Indirect discrimination claim against TCS to progress after hearing

Judge at employment tribunal against Tata Consultancy Services’ employment practice gives go-ahead for indirect discrimination claim

A judge at an employment tribunal in London, where a UK man claimed that Tata Consultancy Services’ (TCS) employment practice discriminated against him when he applied for a job, has ruled that an indirect discrimination claim could progress.

At the preliminary hearing in a central London employment court, TCS applied to strike out claims, made by Prashant Sengar, of direct discrimination, indirect discrimination, harassment and victimisation.

Employment judge SJ Auerbach did not permit the claimant to proceed with his direct discrimination, harassment and victimisation claims. These claims were not permitted because it was judged they would have little prospect of success. The claimant can apply to re-instate the claims.

But the indirect discrimination claim, which alleges that TCS has a policy of recruiting lower-cost staff from India, was permitted to progress. 

The case could raise new questions over multinational companies bringing staff to the UK from overseas via the intra-company transfers (ICT) scheme, which permits multinational companies to bring staff to UK operations.

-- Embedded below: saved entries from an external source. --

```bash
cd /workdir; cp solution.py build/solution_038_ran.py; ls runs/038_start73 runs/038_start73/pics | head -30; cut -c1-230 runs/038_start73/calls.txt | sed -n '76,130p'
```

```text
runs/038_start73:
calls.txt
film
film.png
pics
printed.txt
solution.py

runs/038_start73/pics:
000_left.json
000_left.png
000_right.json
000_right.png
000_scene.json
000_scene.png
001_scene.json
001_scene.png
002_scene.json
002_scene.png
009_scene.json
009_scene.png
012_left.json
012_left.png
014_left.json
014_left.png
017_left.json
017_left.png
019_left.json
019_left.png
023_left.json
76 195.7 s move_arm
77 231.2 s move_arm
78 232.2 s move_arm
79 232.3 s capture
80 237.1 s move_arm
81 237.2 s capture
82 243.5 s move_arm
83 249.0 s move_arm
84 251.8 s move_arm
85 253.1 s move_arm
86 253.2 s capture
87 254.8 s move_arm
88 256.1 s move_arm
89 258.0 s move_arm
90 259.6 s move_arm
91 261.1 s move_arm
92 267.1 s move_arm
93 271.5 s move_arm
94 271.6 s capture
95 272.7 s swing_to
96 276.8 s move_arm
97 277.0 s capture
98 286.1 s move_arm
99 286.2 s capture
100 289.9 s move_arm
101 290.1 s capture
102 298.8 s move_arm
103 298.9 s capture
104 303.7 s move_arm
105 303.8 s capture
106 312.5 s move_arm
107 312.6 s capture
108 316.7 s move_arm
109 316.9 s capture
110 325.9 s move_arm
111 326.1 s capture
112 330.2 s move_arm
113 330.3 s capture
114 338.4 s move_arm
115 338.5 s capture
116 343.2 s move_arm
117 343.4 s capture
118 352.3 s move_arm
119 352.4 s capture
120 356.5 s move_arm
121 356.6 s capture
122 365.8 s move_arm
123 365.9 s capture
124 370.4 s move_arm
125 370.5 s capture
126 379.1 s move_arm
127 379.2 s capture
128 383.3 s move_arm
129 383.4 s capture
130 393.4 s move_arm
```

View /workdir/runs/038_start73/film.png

The system was introduced so large multinationals could bring senior overseas staff to the UK if they had UK operations. 

IT suppliers, including India-based companies, have been accused of abusing the ICT route simply to cut costs. But certain rules exist, such as the level of pay the employee receives and permitting the employer to bring staff from offshore only if the post cannot be filled by a UK citizen.

The case began after Sengar, originally from Mumbai, alleged that he was not given the job he applied for because he is a British citizen and would therefore cost more to hire. TCS denies these claims.

A court case in 2014 heard that Sengar had a copy of an employee database for TCS, which he claimed proved TCS broke immigration rules. TCS denied this and claimed Sengar tried to blackmail the company with the database, which was leaked by a TCS employee. Sengar was forced to return the database.

The case continues.

According to freedom of information requests from website BackTheMac, which campaigns against abuse of the ICT rules, there are 35,565 ICT employees in the UK from India – out of a total of about 60,000. 

IT workers account for a large proportion of the ICT numbers. In December 2013, for example, at the top of the profession alone there were over 12,000 IT software professionals, nearly 6,000 programmers and software development professionals and just under 5,000 IT business analysts, architects and systems designers.

In 2013, Infosys paid $35m to settle a visa dispute with US authorities.